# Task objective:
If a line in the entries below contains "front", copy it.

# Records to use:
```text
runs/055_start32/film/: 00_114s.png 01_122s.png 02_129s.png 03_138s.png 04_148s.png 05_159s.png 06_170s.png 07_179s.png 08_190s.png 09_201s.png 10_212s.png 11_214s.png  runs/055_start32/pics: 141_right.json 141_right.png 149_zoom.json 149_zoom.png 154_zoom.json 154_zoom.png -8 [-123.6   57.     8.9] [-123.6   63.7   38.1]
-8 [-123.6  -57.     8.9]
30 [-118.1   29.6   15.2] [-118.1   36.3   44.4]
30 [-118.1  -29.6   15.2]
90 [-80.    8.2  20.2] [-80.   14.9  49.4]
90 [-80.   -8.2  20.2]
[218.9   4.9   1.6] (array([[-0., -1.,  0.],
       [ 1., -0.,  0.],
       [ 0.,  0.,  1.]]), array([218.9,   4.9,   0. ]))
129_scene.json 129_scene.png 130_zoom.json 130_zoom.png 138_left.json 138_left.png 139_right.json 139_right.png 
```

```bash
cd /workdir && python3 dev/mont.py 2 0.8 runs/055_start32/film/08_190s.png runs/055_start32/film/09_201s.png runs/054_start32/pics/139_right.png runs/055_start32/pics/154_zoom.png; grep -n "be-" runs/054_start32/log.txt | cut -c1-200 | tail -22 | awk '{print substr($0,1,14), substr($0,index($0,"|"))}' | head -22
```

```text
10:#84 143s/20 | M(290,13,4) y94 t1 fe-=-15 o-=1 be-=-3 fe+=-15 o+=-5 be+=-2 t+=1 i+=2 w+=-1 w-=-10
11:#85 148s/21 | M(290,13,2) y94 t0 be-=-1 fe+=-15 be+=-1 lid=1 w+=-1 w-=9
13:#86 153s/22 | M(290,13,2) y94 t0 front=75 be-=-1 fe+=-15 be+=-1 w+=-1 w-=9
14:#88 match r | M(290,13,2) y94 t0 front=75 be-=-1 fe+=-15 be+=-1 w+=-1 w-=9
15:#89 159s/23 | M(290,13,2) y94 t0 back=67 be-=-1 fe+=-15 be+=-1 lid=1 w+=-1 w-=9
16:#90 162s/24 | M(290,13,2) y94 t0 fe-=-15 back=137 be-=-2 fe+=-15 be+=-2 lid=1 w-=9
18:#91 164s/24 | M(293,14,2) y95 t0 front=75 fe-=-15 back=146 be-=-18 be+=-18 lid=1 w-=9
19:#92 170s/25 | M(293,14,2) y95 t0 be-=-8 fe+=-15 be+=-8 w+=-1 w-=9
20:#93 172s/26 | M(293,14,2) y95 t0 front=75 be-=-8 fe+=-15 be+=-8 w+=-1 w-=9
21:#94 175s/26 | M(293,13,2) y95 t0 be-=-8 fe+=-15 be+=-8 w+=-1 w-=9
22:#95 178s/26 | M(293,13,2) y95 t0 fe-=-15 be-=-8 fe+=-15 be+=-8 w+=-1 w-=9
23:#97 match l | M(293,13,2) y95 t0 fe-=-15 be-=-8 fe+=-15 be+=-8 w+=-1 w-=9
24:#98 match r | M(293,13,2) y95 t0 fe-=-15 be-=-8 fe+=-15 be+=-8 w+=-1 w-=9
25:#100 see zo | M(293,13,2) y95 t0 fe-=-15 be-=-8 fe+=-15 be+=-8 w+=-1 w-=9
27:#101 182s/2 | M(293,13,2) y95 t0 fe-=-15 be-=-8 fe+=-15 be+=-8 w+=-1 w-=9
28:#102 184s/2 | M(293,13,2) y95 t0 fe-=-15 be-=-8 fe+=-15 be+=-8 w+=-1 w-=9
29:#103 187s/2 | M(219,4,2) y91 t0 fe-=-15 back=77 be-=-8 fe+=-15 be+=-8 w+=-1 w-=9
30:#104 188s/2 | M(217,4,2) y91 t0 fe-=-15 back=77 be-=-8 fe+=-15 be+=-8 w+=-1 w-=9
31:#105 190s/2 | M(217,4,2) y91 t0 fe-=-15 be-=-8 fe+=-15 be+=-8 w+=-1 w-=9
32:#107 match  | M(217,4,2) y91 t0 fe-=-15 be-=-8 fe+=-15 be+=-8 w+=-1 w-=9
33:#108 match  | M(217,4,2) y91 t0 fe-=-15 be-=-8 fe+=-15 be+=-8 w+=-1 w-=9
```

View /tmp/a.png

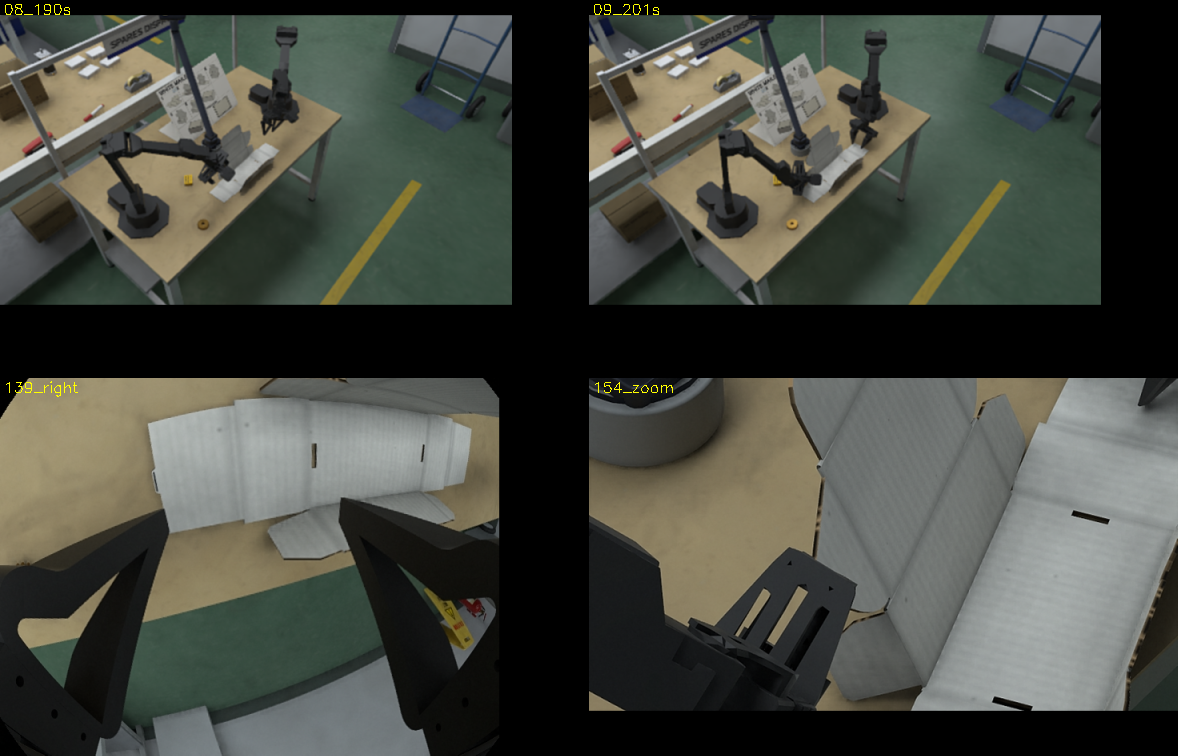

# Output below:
13:#86 153s/22 | M(290,13,2) y94 t0 front=75 be-=-1 fe+=-15 be+=-1 w+=-1 w-=9
14:#88 match r | M(290,13,2) y94 t0 front=75 be-=-1 fe+=-15 be+=-1 w+=-1 w-=9
18:#91 164s/24 | M(293,14,2) y95 t0 front=75 fe-=-15 back=146 be-=-18 be+=-18 lid=1 w-=9
20:#93 172s/26 | M(293,14,2) y95 t0 front=75 be-=-8 fe+=-15 be+=-8 w+=-1 w-=9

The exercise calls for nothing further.